31. Het gezin, de cel van het christelijk leven

1. Voor de falangist is de christelijke mensengemeenschap geen verzameling van individuen die als vondeling geboren worden, als eenzaam zwerver door de wereld trekken en met de Kerk van hun keuze een vrijblijvend contract afsluiten. Zij is integendeel een gemeenschap van gezinnen die de lijn van de voorvaderen doortrekken en gehecht zijn aan afkomst, grond, huis, goed en tradities. En de eerste van die tradities is hun christelijk geloof, dat verweven is met hun concreet dagelijks bestaan.

De priesterlijke bediening zorgt er voor de continuïteit van het bovennatuurlijk leven, maar dat leven wordt ten gronde gedragen door de instelling van het gezin zelf. In de christenheid ontvangt en aanvaardt iedereen de dubbele erfenis van geboorte en doopsel, van het genadeleven en de menselijke beschaving die er de vrucht van is, samen met de verplichtingen en weldaden die daaruit voortvloeien voor lichaam en hart, ziel en geest, grond en taal, menselijk en goddelijk erfgoed.

2. In de christenheid zijn de gezinnen de eerste en meest stabiele sociale krachten. Ze zijn in zekere zin soeverein en moeten door elk gezag gerespecteerd worden. Van hun pastoor krijgen ze heel de uitrusting voor hun christelijk leven, maar toch zijn zij het zelf die dat leven moeten organiseren en leiden volgens hun tradities en onder de verantwoordelijkheid van het gezinshoofd.

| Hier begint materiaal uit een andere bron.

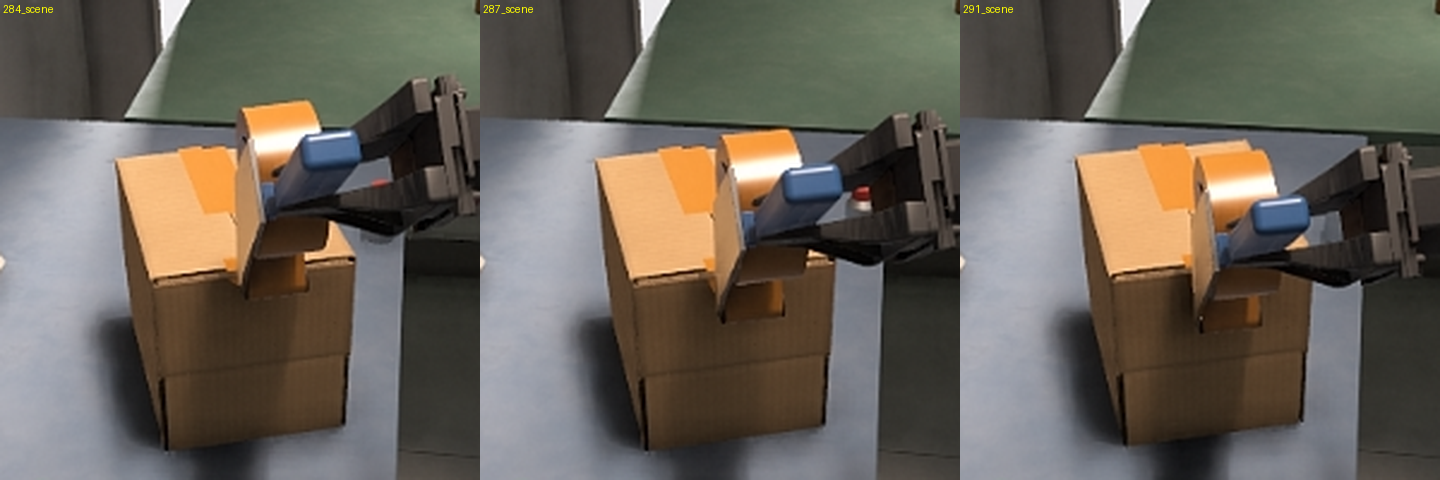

Zo is het heel natuurlijk dat scholen, corporaties, instellingen van dienstbetoon en ziekenhuizen afhangen van de gezinshoofden, want alle vaderschap komt van God.

3. De christelijke gezinnen die de traditie en het krachtige patriarchale gezag bewaard hebben, een eenheid uitmaken en kroostrijk zijn, vormen binnen de parochies de hoeders van geloof en deugden, tot heldhaftigheid en heiligheid toe. De clerus moet er niet de meester over zijn, maar veeleer hun verdediger, hun leidsman en hun dienaar. Want het is uit dat soort gezinnen dat de religieuze roepingen voortkomen, het groot missionair elan en vele nieuwe christelijke generaties.

De gezinnen blijven, de priester gaat voorbij. In onze oude christengemeenschappen is het kwaad binnengeslopen van een “democratische” geestelijkheid die, met list en geweld, tekeer gaat tegen de traditionele familiale instellingen. In hun plaats wil men gemakkelijker te manipuleren bewegingen van militanten, die goed zijn in het afbreken, maar steriel en onbekwaam om iets op te bouwen.

4. De falangist zal daarom het gezin in ere herstellen, te beginnen met het zijne, naar het model en in navolging van de H. Familie van Nazareth.